The X-day model offers employees the opportunity, individually and over the course of their lives, to adjust their working hours and how these are distributed across the week. For companies, this flexibility can be a challenge—to meet individual requests and at the same time function successfully, in terms of organisation and co-operation. But it is worth it, because it means employees are satisfied with their work situation, especially where they can influence their working hours themselves.
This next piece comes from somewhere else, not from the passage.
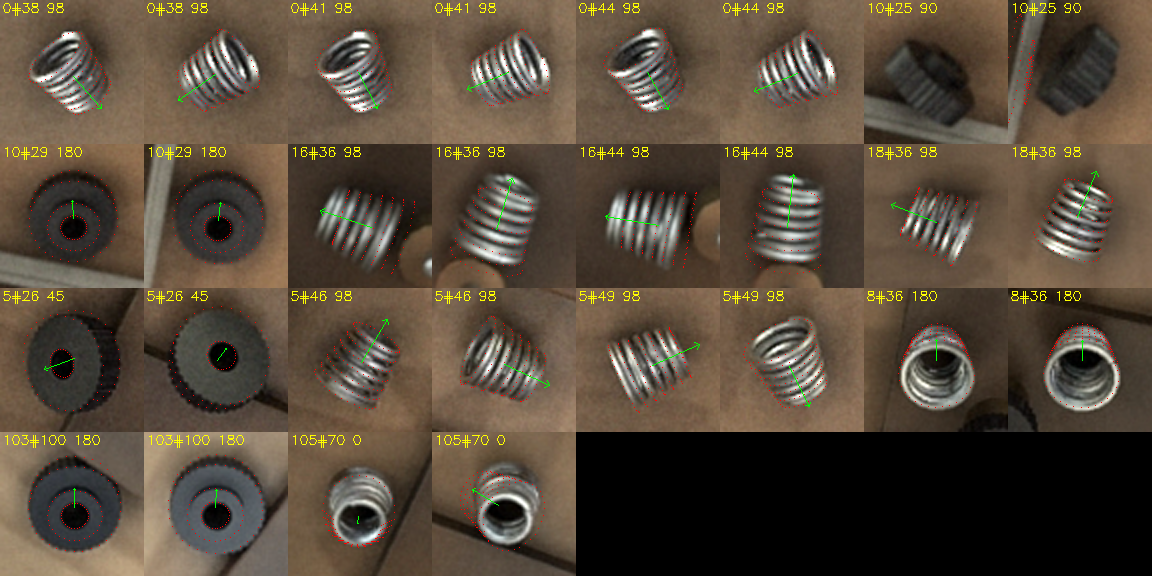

This should be cleverly combined with opportunities for mobile work, which has leapt forward since the pandemic. This requires transparent distribution of responsibility, regulated communication and feedback, clear mutual expectations and defined limits.

All this would be a progressive labour politics with a future. Company and sectoral collective agreements would be the right means to implement such a policy.

Involving employees

Employers are well advised to invest in the satisfaction of their people. According to new findings, company engagement and commitment to work have declined in Germany. But here too, the conventional wisdom is not correct: this is not due to ‘Generation Z’, whose members betray comparatively high values, and it preceded Covid-19.

Nor is there any such animal as the good-humoured Quiet Quitter, who still puts so much effort into his work that he does not break down and can continue to work energetically and with motivation: less commitment and engagement go hand in hand with less effort. But the results also show that a strong preference for separating work and private life does not have to diminish effort—if commitment and engagement are strong.

In the pilot studies on the four-day week, the switch often seems to serve as a trigger for change. This is exactly how the X-day week should be used at company level—as a spark to rethink processes, to involve employees in planning, to take up ideas and to create new motivation for individual and collective work. In this way, performance and productivity can be increased, as can hourly wages.

On this basis, everyone can then make the best possible choice for themselves as to how much time they want to invest in their work. It should not be the shortage of skilled workers, or the digital transformation or the Zeitgeist that decides—but we alone.


Enzo Weber is a professor of economics at the Institute for Employment Research, Germany’s largest institute in the social sciences. He is a researcher and political adviser in the transformation of labour markets, demographic change and social security.